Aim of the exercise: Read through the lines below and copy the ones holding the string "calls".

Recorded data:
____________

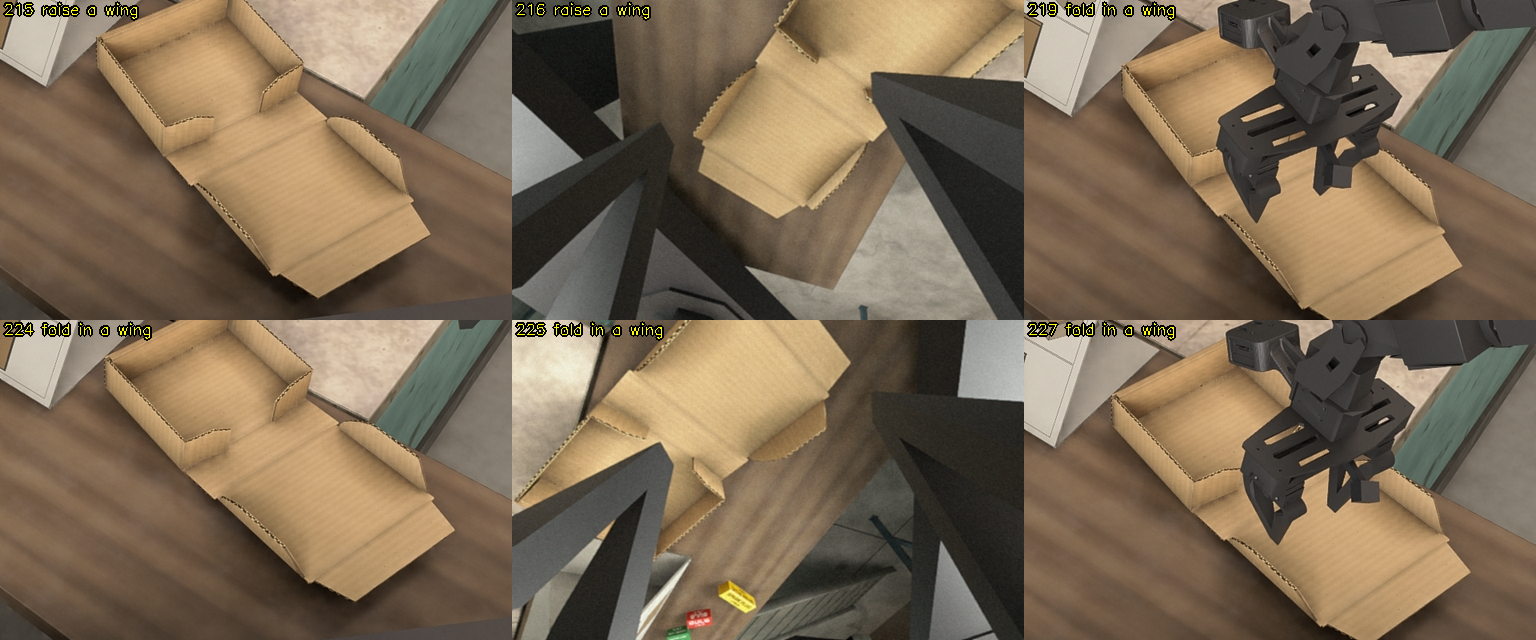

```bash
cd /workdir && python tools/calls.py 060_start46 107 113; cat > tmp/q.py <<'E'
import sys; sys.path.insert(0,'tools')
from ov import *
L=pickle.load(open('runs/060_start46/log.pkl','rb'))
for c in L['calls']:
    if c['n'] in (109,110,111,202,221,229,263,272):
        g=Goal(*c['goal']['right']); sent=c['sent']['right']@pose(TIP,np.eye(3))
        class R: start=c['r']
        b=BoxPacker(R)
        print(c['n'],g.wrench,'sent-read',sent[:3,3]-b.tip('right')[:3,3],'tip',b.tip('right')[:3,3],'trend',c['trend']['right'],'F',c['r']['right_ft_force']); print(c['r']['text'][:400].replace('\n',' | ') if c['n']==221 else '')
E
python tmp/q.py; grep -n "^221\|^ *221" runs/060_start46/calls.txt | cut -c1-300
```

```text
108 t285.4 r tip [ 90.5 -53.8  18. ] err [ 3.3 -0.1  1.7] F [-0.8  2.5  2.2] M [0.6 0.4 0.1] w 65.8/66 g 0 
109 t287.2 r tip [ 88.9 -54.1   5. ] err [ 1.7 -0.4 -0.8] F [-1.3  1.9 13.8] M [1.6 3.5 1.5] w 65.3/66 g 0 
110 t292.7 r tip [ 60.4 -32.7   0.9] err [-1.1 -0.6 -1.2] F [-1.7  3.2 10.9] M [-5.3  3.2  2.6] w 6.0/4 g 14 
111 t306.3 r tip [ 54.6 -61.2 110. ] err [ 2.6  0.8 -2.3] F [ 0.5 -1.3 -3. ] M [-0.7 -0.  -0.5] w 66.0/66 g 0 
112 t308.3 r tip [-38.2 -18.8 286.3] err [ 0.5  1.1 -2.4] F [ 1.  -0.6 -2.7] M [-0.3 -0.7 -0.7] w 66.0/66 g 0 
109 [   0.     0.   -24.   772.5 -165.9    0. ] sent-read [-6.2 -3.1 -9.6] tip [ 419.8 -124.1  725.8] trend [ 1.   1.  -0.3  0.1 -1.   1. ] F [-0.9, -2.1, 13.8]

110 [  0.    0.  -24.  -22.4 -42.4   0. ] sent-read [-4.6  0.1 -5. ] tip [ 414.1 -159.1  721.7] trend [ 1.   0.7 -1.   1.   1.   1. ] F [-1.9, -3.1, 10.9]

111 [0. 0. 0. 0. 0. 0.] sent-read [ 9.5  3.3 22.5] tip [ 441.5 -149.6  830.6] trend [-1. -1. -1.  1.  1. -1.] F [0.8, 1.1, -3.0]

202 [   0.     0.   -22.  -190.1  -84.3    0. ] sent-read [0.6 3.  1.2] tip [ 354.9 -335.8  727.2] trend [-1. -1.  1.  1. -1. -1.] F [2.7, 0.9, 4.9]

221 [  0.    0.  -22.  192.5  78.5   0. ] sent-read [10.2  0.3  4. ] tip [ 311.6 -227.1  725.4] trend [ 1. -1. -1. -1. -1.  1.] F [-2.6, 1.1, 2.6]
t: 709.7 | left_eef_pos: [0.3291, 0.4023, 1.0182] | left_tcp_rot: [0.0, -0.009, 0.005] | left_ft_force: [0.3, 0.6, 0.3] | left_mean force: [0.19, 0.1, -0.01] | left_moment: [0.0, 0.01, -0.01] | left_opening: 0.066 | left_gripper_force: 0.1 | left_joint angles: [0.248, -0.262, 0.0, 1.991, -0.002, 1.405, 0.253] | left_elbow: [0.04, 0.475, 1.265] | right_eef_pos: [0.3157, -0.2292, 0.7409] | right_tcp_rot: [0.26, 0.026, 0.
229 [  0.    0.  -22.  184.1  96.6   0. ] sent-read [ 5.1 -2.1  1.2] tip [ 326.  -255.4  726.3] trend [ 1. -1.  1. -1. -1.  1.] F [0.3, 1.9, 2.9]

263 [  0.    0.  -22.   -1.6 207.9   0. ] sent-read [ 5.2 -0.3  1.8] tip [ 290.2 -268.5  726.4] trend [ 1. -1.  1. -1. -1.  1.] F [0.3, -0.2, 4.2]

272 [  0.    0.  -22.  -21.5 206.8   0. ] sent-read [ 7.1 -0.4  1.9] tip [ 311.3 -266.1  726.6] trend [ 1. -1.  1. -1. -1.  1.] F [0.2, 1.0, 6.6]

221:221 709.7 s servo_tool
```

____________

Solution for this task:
cd /workdir && python tools/calls.py 060_start46 107 113; cat > tmp/q.py <<'E'
for c in L['calls']:
python tmp/q.py; grep -n "^221\|^ *221" runs/060_start46/calls.txt | cut -c1-300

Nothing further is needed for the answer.